Member of the Regional Council of Tuscany
- In office 27 April 2005 – 30 March 2010

Mayor of Magliano in Toscana
- In office 26 May 1990 – 14 June 1999
- Preceded by: Patrizio Tofanelli
- Succeeded by: Moreno Gregori

Personal details
- Born: 16 March 1961 (age 65) Magliano in Toscana, Province of Grosseto, Italy
- Party: Italian Socialist Party (1979–98) Italian Democratic Socialists (1998–2007) Italian Socialist Party (2007–11) Democratic Party (2013–18)
- Profession: Surveyor

= Giancarlo Tei =

Italian politician (born 1961)

Giancarlo Tei (born 16 March 1961) is an Italian politician. A member of the Italian Socialist Party and later the Italian Democratic Socialists, he served as a member of the Regional Council of Tuscany and mayor of Magliano in Toscana. He also served as councillor and assessor in Grosseto.

==Life and career==
Tei was born in 1961 in Magliano in Toscana, province of Grosseto. He obtained a diploma as a surveyor and has worked as an employee of the provincial administration of Grosseto.

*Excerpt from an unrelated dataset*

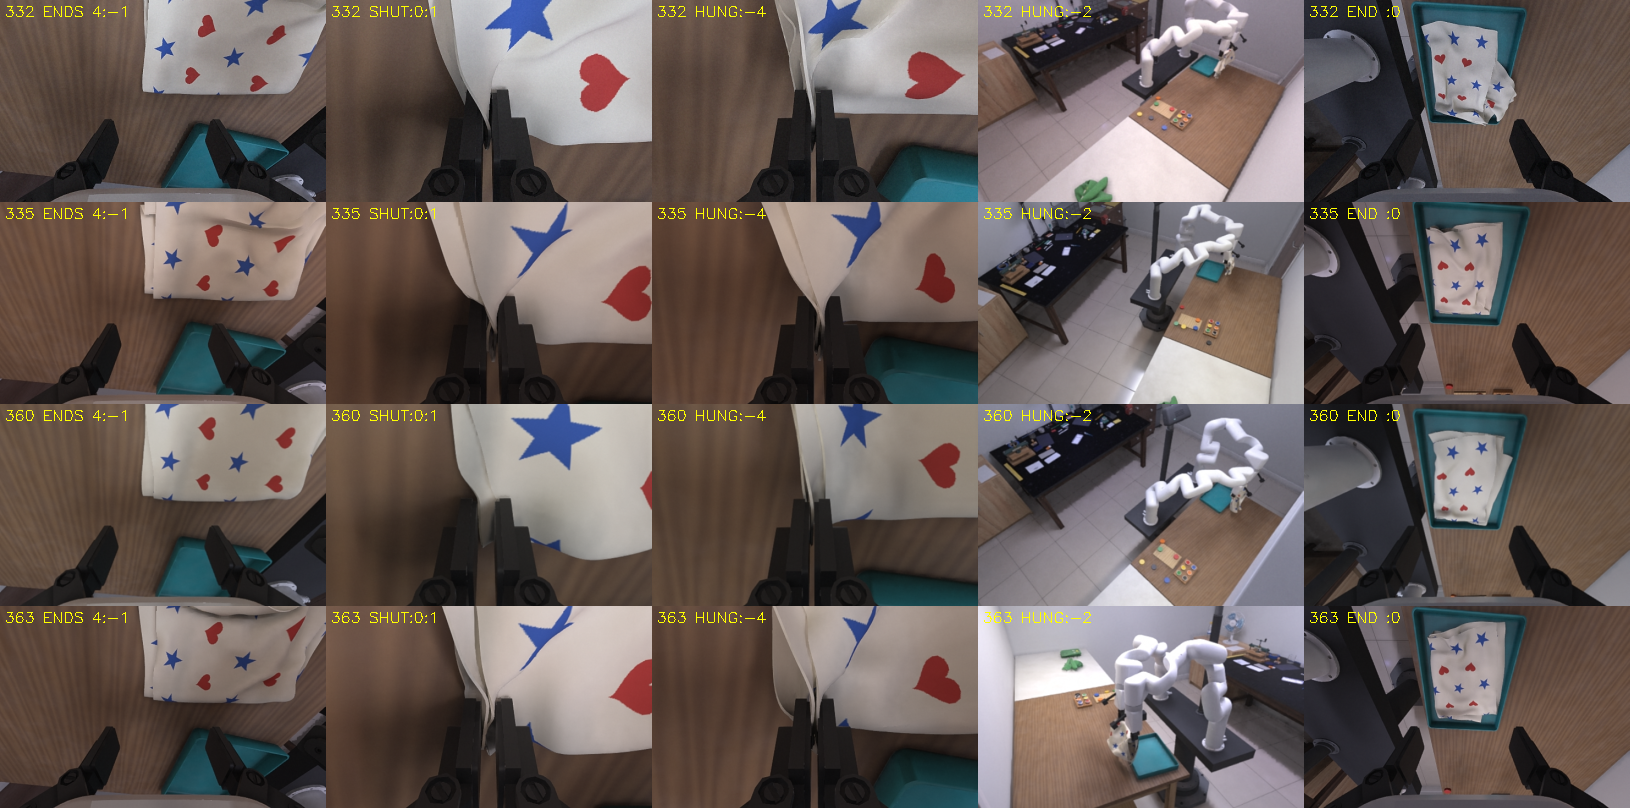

He entered politics in 1979 as a member of the Italian Socialist Party (PSI) and became its provincial secretary in 1993.

He began his administrative career in 1985 as an assessor in his hometown Magliano and was elected mayor in 1990, serving two terms until 1999. In 1998, following the reorganisation of the PSI, he served as provincial secretary of the Italian Democratic Socialists (SDI) until 2000. From 1999 to 2005, he was assessor in the provincial executive of Grosseto, with responsibility for budget and financial planning.

In the 2005 regional elections, Tei was elected to the Regional Council of Tuscany in the Grosseto constituency on the Uniti nell'Ulivo list. He served as secretary of the Second Council Committee on Agriculture, and sat on oversight and inquiry committees. He later joined the new Italian Socialist Party.

Tei was also elected to the Grosseto City Council in 2006, serving as Socialist group leader. In 2011, he joined a civic list and was appointed assessor for environment, and later for urban planning, in the second Bonifazi administration. In 2013, he became a member of the Democratic Party.

He ran unsuccessfully for mayor of Magliano again in the 2018 and 2023 elections as the candidate of a civic list, but won a seat as municipal councillor on both occasions.